Спустя двадцать лет я снова посетил тогда уже нарядный курорт Саки и уже не в качестве больного, а как молодой ученый, направленный сюда для исследования той своеобразной коры кристаллов, которая вырастала над сакской грязью сплошным бугристым покровом.
Осторожно ползая по упругой поверхности этой гипсовой корки, я собрал тогда чудесную коллекцию острых, как пики, кристалликов, из которых состояла эта корка и которые постепенно росли, увеличиваясь ежегодно почти на один миллиметр. Я заметил внутри этих кристалликов черные полоски. Оказалось, что они, подобно годовым кольцам деревьев, отмечали смену времени года — пыльной зимы и солнечного лета. По этим-то черным полоскам мне и удалось установить хронологию Сакского озера. Кристаллики рассказали о том, что им было всего двенадцать-четырнадцать лет, что восемь лет назад было холодное лето и кристаллик почти не рос, а что два-три года назад летняя погода продолжалась долго, и поэтому кристаллик рос в виде чистой, прозрачной стрелки.
Так рассказывал свою историю природный камень, и с огромным интересом я собирал эти письмена природы о прошлых судьбах Сакского озера.

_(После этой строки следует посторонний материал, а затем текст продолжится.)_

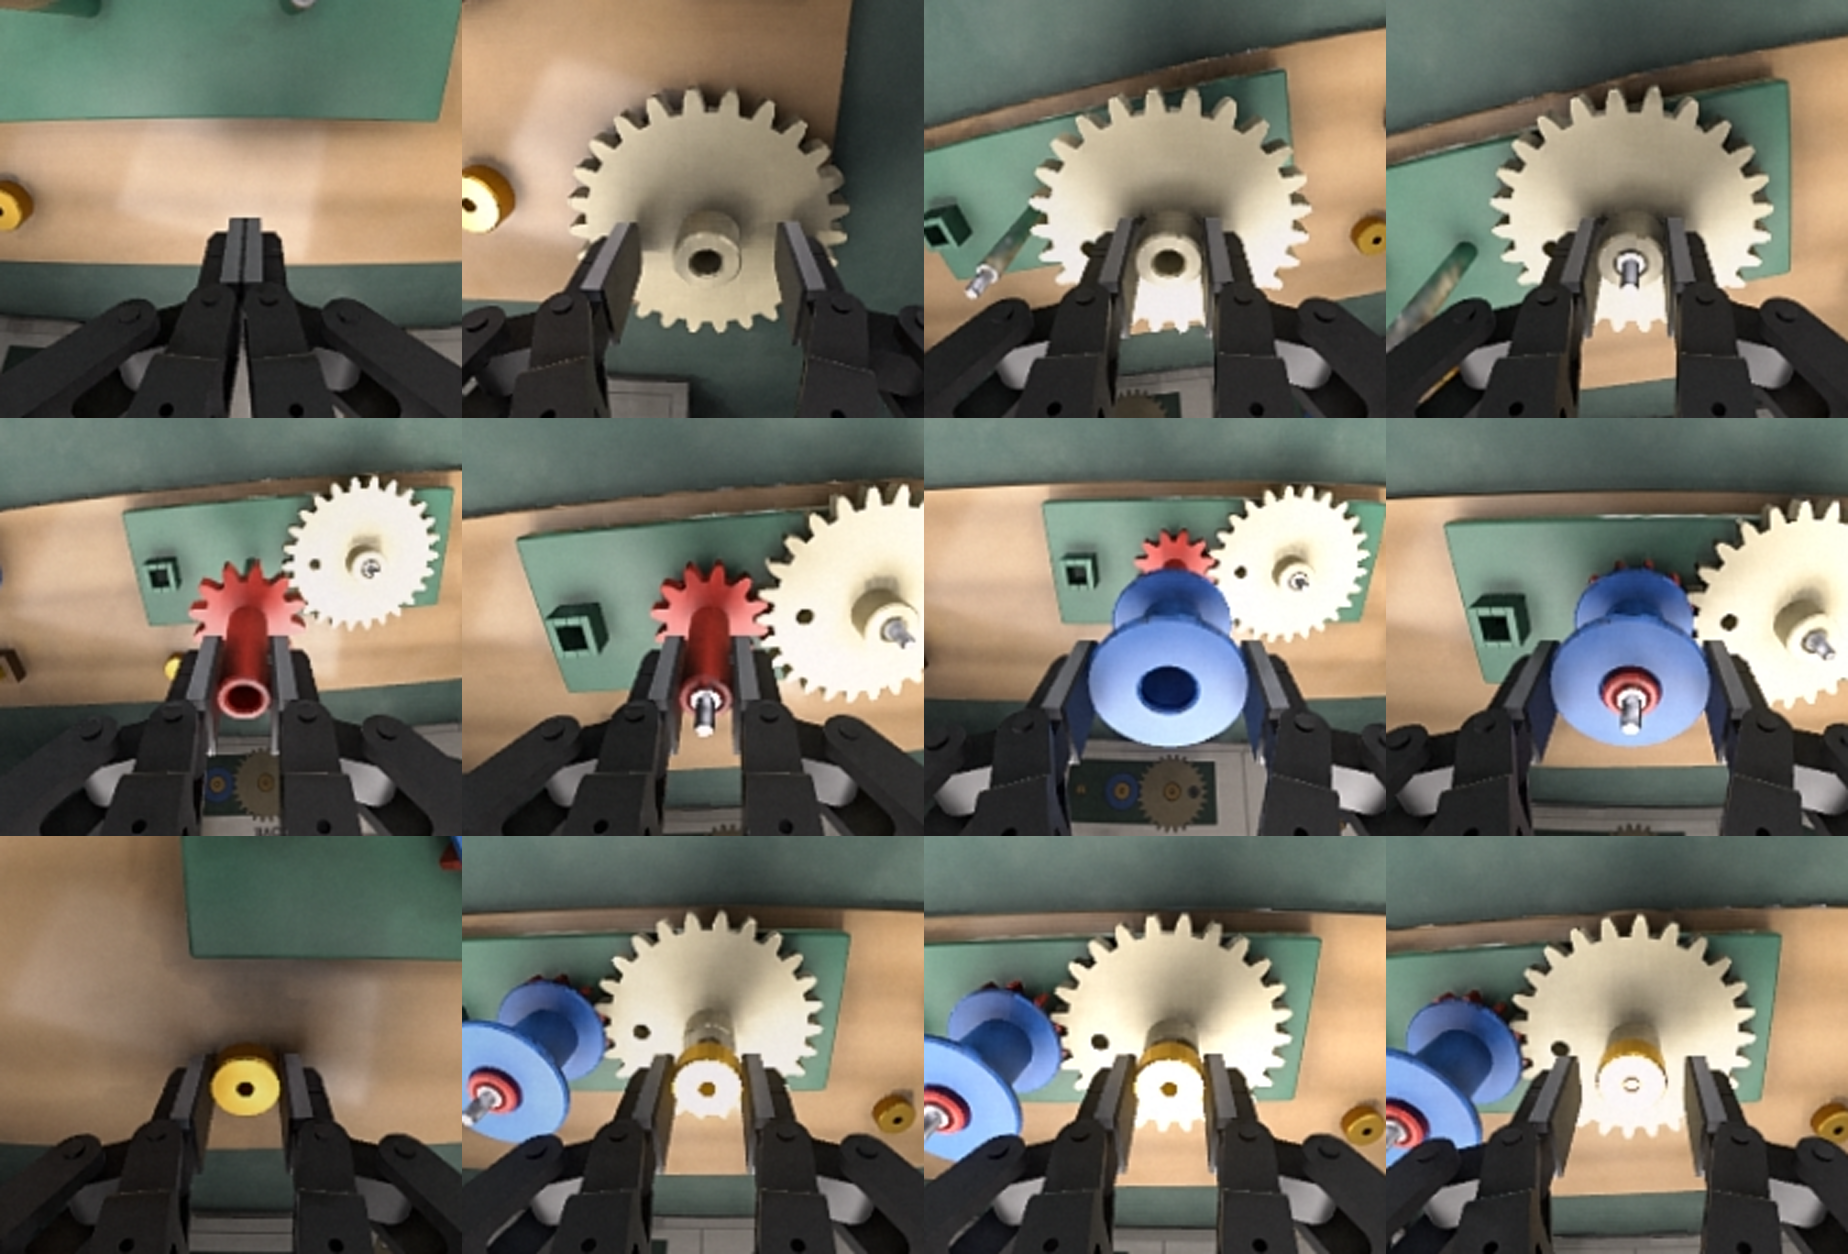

В результате мною была написана работа о геолого-минералогическом исследовании этого озера.
Каждый клочок дивного побережья, омываемого Черным морем, таил в себе свои минералогические загадки.
Вот севастопольский известняк с жидкими каплями непонятной ртути[6]. Вот пестрые по сочетанию своих розовых, серых, желтых и красноватых тонов мраморы Крымской Яйлы, частично примененные для украшения Московского метро. А вот красивые агатовые жилки в темно-зеленых вулканических породах Кара-Дага и рядом в маленькой сакле, прилепленной к скале, в своей шлифовальной мастерской за маленьким станком странная фигура сухого чеха Яромира Тиханека, гранящего красивые камни для колец и разных украшений. Вот длинные сосульки сталактитов, свисающие с потолка темных таинственных пещер. Встречались в Крыму также и серебристые кристаллические налеты белого накрита или темные, почти черные кристаллы цинковой обманки, кристаллы золотистого пирита и ярко-желтые налеты соединений редкого металла кадмия — гринокиты — целые рудные жилки в древних расплавленных породах, о которых тогда писали в газетах, а мы… мы мечтали о целом руднике цинка и кадмия, свинца и серебра![7]
Не перечесть всего того, что давал нам Крым в эти незабываемые годы молодости, когда под южным солнцем всё было так прекрасно и радостно, когда весь мир казался полным загадок и тайн, а среди них самой большой и самой интересной была тайна камня.
С тех пор прошло много лет.
В 1916 году мне снова пришлось побывать на берегах Черного моря. Это было тяжелое время. Бушевала первая мировая война. В то время я уже был молодым ученым и входил в состав специальной комиссии, направленной для обследования Керченских рудников. Теперь перед нами стояли другие задачи. Это был уже не просто сбор минералов, не простой осмотр месторождений железных руд. Предстояли ответственные решения: как использовать эти природные богатства, каковы новые производительные силы этой части Крымского полуострова?